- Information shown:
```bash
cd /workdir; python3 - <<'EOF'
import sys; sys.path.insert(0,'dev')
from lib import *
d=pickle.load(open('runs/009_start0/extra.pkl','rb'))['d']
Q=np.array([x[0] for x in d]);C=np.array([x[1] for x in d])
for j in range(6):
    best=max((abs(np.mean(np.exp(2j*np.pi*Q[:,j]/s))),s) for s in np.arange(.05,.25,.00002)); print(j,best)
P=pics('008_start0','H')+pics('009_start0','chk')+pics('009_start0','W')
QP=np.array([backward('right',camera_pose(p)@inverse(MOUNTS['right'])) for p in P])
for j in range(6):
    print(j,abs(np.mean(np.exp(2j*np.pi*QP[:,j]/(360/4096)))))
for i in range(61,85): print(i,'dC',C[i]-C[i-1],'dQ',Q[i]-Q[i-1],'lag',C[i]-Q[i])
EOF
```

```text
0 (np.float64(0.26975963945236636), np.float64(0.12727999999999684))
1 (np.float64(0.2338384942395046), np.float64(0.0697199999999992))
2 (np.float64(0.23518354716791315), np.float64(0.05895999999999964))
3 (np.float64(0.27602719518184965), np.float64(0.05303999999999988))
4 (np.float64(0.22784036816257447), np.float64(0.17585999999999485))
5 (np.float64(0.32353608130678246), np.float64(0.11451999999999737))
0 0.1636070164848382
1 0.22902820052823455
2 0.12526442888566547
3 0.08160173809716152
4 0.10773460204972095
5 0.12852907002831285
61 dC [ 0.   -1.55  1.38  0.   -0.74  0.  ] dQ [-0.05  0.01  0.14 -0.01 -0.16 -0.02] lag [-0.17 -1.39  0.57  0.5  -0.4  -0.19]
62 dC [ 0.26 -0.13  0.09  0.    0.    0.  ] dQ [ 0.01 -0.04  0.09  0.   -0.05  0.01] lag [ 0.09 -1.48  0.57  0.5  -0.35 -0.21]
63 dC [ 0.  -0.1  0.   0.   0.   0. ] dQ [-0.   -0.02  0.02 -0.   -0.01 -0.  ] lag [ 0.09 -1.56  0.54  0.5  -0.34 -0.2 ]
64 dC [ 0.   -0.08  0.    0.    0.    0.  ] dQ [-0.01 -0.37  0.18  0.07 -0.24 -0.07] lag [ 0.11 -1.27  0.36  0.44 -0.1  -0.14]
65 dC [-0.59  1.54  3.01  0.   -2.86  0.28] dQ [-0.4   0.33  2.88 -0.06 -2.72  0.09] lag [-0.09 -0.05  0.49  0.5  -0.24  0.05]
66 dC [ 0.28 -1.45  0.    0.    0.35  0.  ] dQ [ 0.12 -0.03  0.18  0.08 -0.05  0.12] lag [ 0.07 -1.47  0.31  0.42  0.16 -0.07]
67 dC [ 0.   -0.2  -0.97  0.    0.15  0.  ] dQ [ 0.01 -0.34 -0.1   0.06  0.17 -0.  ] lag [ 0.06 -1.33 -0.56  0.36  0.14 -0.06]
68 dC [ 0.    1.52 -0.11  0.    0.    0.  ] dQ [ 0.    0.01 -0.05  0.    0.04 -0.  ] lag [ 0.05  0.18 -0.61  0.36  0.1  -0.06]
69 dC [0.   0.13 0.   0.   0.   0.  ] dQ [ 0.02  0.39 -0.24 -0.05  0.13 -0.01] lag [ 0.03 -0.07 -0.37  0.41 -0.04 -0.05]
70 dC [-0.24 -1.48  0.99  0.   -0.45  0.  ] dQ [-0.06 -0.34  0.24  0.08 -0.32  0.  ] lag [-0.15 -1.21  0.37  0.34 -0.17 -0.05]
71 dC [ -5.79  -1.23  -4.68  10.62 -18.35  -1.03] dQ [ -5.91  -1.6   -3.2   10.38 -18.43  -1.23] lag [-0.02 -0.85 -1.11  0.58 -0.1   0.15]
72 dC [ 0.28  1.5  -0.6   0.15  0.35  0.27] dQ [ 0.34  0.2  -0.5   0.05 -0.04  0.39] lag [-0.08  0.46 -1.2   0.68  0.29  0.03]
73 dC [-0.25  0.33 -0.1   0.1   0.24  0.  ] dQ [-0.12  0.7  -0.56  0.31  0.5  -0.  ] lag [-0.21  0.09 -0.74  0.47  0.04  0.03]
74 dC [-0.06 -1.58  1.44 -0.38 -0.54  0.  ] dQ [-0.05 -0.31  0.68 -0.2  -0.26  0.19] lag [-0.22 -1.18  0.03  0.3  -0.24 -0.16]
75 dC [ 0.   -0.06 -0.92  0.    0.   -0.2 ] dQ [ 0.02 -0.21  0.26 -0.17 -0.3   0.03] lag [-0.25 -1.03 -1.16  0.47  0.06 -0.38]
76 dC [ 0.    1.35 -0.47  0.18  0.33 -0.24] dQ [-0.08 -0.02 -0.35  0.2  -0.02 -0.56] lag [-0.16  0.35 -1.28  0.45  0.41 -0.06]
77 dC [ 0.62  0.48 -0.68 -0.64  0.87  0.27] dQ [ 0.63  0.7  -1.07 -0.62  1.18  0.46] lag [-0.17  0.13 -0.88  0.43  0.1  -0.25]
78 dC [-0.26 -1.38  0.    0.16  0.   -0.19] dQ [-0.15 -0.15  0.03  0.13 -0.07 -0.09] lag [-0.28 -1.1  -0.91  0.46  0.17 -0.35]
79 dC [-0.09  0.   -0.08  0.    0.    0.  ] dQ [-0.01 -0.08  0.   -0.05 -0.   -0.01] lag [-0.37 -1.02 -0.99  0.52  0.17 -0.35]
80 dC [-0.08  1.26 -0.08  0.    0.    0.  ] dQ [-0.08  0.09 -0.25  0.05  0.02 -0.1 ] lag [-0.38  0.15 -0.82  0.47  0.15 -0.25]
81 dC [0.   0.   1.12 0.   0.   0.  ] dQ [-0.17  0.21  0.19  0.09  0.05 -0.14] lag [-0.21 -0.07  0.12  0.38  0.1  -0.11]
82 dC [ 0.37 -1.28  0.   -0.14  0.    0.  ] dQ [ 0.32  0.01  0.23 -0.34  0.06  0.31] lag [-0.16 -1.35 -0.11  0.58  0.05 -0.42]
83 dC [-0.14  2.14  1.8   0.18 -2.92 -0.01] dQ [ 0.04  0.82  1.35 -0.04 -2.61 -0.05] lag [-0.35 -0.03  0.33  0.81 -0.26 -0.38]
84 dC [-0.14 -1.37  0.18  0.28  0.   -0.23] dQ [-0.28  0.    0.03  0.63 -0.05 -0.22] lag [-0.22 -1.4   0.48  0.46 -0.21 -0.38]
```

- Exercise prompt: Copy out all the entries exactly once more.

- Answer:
```bash
cd /workdir; python3 - <<'EOF'
import sys; sys.path.insert(0,'dev')
from lib import *
d=pickle.load(open('runs/009_start0/extra.pkl','rb'))['d']
Q=np.array([x[0] for x in d]);C=np.array([x[1] for x in d])
for j in range(6):
    best=max((abs(np.mean(np.exp(2j*np.pi*Q[:,j]/s))),s) for s in np.arange(.05,.25,.00002)); print(j,best)
P=pics('008_start0','H')+pics('009_start0','chk')+pics('009_start0','W')
QP=np.array([backward('right',camera_pose(p)@inverse(MOUNTS['right'])) for p in P])
for j in range(6):
    print(j,abs(np.mean(np.exp(2j*np.pi*QP[:,j]/(360/4096)))))
for i in range(61,85): print(i,'dC',C[i]-C[i-1],'dQ',Q[i]-Q[i-1],'lag',C[i]-Q[i])
EOF
```

```text
0 (np.float64(0.26975963945236636), np.float64(0.12727999999999684))
1 (np.float64(0.2338384942395046), np.float64(0.0697199999999992))
2 (np.float64(0.23518354716791315), np.float64(0.05895999999999964))
3 (np.float64(0.27602719518184965), np.float64(0.05303999999999988))
4 (np.float64(0.22784036816257447), np.float64(0.17585999999999485))
5 (np.float64(0.32353608130678246), np.float64(0.11451999999999737))
0 0.1636070164848382
1 0.22902820052823455
2 0.12526442888566547
3 0.08160173809716152
4 0.10773460204972095
5 0.12852907002831285
61 dC [ 0.   -1.55  1.38  0.   -0.74  0.  ] dQ [-0.05  0.01  0.14 -0.01 -0.16 -0.02] lag [-0.17 -1.39  0.57  0.5  -0.4  -0.19]
62 dC [ 0.26 -0.13  0.09  0.    0.    0.  ] dQ [ 0.01 -0.04  0.09  0.   -0.05  0.01] lag [ 0.09 -1.48  0.57  0.5  -0.35 -0.21]
63 dC [ 0.  -0.1  0.   0.   0.   0. ] dQ [-0.   -0.02  0.02 -0.   -0.01 -0.  ] lag [ 0.09 -1.56  0.54  0.5  -0.34 -0.2 ]
64 dC [ 0.   -0.08  0.    0.    0.    0.  ] dQ [-0.01 -0.37  0.18  0.07 -0.24 -0.07] lag [ 0.11 -1.27  0.36  0.44 -0.1  -0.14]
65 dC [-0.59  1.54  3.01  0.   -2.86  0.28] dQ [-0.4   0.33  2.88 -0.06 -2.72  0.09] lag [-0.09 -0.05  0.49  0.5  -0.24  0.05]
66 dC [ 0.28 -1.45  0.    0.    0.35  0.  ] dQ [ 0.12 -0.03  0.18  0.08 -0.05  0.12] lag [ 0.07 -1.47  0.31  0.42  0.16 -0.07]
67 dC [ 0.   -0.2  -0.97  0.    0.15  0.  ] dQ [ 0.01 -0.34 -0.1   0.06  0.17 -0.  ] lag [ 0.06 -1.33 -0.56  0.36  0.14 -0.06]
68 dC [ 0.    1.52 -0.11  0.    0.    0.  ] dQ [ 0.    0.01 -0.05  0.    0.04 -0.  ] lag [ 0.05  0.18 -0.61  0.36  0.1  -0.06]
69 dC [0.   0.13 0.   0.   0.   0.  ] dQ [ 0.02  0.39 -0.24 -0.05  0.13 -0.01] lag [ 0.03 -0.07 -0.37  0.41 -0.04 -0.05]
70 dC [-0.24 -1.48  0.99  0.   -0.45  0.  ] dQ [-0.06 -0.34  0.24  0.08 -0.32  0.  ] lag [-0.15 -1.21  0.37  0.34 -0.17 -0.05]
71 dC [ -5.79  -1.23  -4.68  10.62 -18.35  -1.03] dQ [ -5.91  -1.6   -3.2   10.38 -18.43  -1.23] lag [-0.02 -0.85 -1.11  0.58 -0.1   0.15]
72 dC [ 0.28  1.5  -0.6   0.15  0.35  0.27] dQ [ 0.34  0.2  -0.5   0.05 -0.04  0.39] lag [-0.08  0.46 -1.2   0.68  0.29  0.03]
73 dC [-0.25  0.33 -0.1   0.1   0.24  0.  ] dQ [-0.12  0.7  -0.56  0.31  0.5  -0.  ] lag [-0.21  0.09 -0.74  0.47  0.04  0.03]
74 dC [-0.06 -1.58  1.44 -0.38 -0.54  0.  ] dQ [-0.05 -0.31  0.68 -0.2  -0.26  0.19] lag [-0.22 -1.18  0.03  0.3  -0.24 -0.16]
75 dC [ 0.   -0.06 -0.92  0.    0.   -0.2 ] dQ [ 0.02 -0.21  0.26 -0.17 -0.3   0.03] lag [-0.25 -1.03 -1.16  0.47  0.06 -0.38]
76 dC [ 0.    1.35 -0.47  0.18  0.33 -0.24] dQ [-0.08 -0.02 -0.35  0.2  -0.02 -0.56] lag [-0.16  0.35 -1.28  0.45  0.41 -0.06]
77 dC [ 0.62  0.48 -0.68 -0.64  0.87  0.27] dQ [ 0.63  0.7  -1.07 -0.62  1.18  0.46] lag [-0.17  0.13 -0.88  0.43  0.1  -0.25]
78 dC [-0.26 -1.38  0.    0.16  0.   -0.19] dQ [-0.15 -0.15  0.03  0.13 -0.07 -0.09] lag [-0.28 -1.1  -0.91  0.46  0.17 -0.35]
79 dC [-0.09  0.   -0.08  0.    0.    0.  ] dQ [-0.01 -0.08  0.   -0.05 -0.   -0.01] lag [-0.37 -1.02 -0.99  0.52  0.17 -0.35]
80 dC [-0.08  1.26 -0.08  0.    0.    0.  ] dQ [-0.08  0.09 -0.25  0.05  0.02 -0.1 ] lag [-0.38  0.15 -0.82  0.47  0.15 -0.25]
81 dC [0.   0.   1.12 0.   0.   0.  ] dQ [-0.17  0.21  0.19  0.09  0.05 -0.14] lag [-0.21 -0.07  0.12  0.38  0.1  -0.11]
82 dC [ 0.37 -1.28  0.   -0.14  0.    0.  ] dQ [ 0.32  0.01  0.23 -0.34  0.06  0.31] lag [-0.16 -1.35 -0.11  0.58  0.05 -0.42]
83 dC [-0.14  2.14  1.8   0.18 -2.92 -0.01] dQ [ 0.04  0.82  1.35 -0.04 -2.61 -0.05] lag [-0.35 -0.03  0.33  0.81 -0.26 -0.38]
84 dC [-0.14 -1.37  0.18  0.28  0.   -0.23] dQ [-0.28  0.    0.03  0.63 -0.05 -0.22] lag [-0.22 -1.4   0.48  0.46 -0.21 -0.38]
```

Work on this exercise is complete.